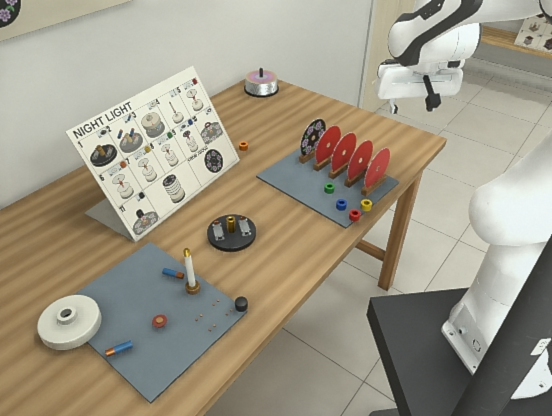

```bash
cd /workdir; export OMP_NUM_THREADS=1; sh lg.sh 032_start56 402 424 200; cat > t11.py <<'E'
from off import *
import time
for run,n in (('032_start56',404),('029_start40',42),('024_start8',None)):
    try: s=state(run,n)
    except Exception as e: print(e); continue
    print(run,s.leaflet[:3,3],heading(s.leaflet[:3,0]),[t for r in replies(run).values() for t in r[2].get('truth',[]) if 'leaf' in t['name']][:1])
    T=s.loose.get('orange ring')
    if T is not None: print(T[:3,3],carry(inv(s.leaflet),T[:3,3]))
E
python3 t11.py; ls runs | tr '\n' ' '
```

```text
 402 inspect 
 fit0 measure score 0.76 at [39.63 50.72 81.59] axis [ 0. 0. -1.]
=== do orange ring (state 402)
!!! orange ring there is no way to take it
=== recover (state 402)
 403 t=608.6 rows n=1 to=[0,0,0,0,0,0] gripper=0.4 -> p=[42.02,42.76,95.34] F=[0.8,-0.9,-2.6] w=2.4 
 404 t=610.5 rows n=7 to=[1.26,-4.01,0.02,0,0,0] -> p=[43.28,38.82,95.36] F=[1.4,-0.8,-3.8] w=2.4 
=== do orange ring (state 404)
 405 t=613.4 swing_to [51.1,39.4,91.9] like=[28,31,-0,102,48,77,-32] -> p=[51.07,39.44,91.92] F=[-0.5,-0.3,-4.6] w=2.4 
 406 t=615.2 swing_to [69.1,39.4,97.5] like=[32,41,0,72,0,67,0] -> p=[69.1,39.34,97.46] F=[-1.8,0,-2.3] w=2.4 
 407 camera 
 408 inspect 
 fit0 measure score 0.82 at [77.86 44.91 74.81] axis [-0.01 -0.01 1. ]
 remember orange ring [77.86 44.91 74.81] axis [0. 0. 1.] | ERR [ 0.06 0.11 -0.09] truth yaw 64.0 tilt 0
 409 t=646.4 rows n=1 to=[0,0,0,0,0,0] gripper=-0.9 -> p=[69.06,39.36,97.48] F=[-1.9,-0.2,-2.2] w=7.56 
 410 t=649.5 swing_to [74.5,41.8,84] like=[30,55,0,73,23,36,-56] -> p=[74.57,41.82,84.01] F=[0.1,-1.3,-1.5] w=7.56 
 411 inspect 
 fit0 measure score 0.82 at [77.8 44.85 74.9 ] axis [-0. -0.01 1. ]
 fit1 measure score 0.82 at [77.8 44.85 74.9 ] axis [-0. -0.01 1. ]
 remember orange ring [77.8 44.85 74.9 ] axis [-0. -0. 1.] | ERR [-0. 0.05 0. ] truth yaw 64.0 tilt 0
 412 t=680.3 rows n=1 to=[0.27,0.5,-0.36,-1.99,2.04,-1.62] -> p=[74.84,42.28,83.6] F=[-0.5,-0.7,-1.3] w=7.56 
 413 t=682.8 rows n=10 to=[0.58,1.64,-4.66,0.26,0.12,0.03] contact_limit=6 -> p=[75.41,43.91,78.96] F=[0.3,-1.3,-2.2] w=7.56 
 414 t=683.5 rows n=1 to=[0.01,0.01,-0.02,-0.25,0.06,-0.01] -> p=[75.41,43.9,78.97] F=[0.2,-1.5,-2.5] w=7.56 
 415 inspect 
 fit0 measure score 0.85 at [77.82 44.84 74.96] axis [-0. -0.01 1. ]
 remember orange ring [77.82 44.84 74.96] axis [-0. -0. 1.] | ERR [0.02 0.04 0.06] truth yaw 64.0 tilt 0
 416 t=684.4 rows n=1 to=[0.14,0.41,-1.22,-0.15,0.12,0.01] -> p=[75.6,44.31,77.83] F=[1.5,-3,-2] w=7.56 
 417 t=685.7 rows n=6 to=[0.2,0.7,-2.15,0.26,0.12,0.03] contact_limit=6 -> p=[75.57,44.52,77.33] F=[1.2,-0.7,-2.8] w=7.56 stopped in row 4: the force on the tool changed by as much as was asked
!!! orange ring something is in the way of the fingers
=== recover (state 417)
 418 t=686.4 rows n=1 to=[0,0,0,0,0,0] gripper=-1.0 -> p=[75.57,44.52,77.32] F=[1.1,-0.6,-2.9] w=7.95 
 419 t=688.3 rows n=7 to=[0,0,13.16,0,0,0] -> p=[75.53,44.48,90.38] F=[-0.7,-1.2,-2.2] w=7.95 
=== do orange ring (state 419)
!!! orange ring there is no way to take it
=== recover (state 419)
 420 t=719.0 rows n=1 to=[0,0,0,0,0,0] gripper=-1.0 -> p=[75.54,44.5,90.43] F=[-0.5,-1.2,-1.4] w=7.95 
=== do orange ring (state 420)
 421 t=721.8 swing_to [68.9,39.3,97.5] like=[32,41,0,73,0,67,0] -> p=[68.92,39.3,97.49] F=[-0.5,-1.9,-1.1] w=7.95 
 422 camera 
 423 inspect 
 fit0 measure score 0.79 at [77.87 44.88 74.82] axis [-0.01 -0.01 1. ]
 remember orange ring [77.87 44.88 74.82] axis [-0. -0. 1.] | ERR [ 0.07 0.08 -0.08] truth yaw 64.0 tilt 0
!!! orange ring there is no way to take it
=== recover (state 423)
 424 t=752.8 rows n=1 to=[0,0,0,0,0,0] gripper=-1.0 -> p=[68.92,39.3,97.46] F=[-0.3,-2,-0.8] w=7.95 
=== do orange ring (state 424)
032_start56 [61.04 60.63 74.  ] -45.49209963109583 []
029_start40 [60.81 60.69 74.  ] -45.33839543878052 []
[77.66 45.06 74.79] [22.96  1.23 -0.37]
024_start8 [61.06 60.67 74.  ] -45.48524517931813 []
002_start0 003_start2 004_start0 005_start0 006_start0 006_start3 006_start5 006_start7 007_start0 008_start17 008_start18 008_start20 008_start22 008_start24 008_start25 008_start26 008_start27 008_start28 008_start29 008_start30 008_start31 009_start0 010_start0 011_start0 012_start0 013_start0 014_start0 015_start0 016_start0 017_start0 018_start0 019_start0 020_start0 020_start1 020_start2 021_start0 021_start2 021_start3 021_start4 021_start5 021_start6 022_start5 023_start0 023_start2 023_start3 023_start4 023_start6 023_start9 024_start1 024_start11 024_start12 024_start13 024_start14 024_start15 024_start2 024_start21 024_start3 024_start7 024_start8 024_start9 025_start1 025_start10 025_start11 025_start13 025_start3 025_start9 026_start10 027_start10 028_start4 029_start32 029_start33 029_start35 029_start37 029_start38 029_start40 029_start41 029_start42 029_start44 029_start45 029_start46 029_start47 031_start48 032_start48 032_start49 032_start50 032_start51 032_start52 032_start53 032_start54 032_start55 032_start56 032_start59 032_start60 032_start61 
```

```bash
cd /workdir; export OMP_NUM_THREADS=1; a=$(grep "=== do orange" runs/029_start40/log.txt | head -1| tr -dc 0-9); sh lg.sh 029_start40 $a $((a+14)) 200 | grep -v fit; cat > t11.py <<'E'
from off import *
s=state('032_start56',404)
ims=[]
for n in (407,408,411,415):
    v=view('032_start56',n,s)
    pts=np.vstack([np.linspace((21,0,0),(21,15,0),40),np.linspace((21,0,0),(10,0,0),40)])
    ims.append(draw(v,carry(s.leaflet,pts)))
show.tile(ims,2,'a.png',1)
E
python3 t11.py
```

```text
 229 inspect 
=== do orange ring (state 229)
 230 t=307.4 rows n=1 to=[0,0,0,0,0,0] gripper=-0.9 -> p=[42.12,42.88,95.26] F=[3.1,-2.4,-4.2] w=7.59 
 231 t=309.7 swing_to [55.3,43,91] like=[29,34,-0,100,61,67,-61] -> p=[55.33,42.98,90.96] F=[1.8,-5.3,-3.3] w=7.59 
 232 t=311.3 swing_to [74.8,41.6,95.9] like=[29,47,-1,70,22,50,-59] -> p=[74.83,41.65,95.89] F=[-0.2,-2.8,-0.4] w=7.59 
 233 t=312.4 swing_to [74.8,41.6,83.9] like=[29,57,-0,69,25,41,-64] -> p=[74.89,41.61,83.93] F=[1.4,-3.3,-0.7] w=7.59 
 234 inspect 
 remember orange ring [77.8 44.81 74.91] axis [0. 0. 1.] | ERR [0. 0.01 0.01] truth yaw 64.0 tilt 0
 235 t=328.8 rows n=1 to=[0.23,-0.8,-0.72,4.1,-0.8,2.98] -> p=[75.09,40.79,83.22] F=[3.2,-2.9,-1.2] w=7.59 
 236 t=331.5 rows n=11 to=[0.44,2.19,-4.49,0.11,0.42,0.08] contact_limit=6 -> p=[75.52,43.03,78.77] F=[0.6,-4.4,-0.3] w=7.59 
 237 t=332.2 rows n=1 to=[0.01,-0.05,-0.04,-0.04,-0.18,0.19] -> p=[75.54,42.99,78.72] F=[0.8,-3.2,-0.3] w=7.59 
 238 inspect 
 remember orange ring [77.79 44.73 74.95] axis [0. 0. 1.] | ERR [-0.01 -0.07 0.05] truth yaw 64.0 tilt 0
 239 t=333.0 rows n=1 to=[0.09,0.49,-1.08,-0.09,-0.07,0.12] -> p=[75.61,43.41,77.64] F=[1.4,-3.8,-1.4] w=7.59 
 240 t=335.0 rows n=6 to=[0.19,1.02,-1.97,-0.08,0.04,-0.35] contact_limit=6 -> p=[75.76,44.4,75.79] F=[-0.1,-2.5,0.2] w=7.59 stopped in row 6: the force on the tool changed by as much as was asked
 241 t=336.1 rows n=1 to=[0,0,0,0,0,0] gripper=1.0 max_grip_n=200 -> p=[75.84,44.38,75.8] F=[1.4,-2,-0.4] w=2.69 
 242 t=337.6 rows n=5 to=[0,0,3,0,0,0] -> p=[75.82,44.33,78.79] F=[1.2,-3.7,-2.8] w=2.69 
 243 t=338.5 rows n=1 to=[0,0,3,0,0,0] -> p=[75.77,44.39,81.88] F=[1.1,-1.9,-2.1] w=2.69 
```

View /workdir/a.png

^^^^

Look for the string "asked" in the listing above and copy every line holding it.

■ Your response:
 417 t=685.7 rows n=6 to=[0.2,0.7,-2.15,0.26,0.12,0.03] contact_limit=6 -> p=[75.57,44.52,77.33] F=[1.2,-0.7,-2.8] w=7.56 stopped in row 4: the force on the tool changed by as much as was asked
 240 t=335.0 rows n=6 to=[0.19,1.02,-1.97,-0.08,0.04,-0.35] contact_limit=6 -> p=[75.76,44.4,75.79] F=[-0.1,-2.5,0.2] w=7.59 stopped in row 6: the force on the tool changed by as much as was asked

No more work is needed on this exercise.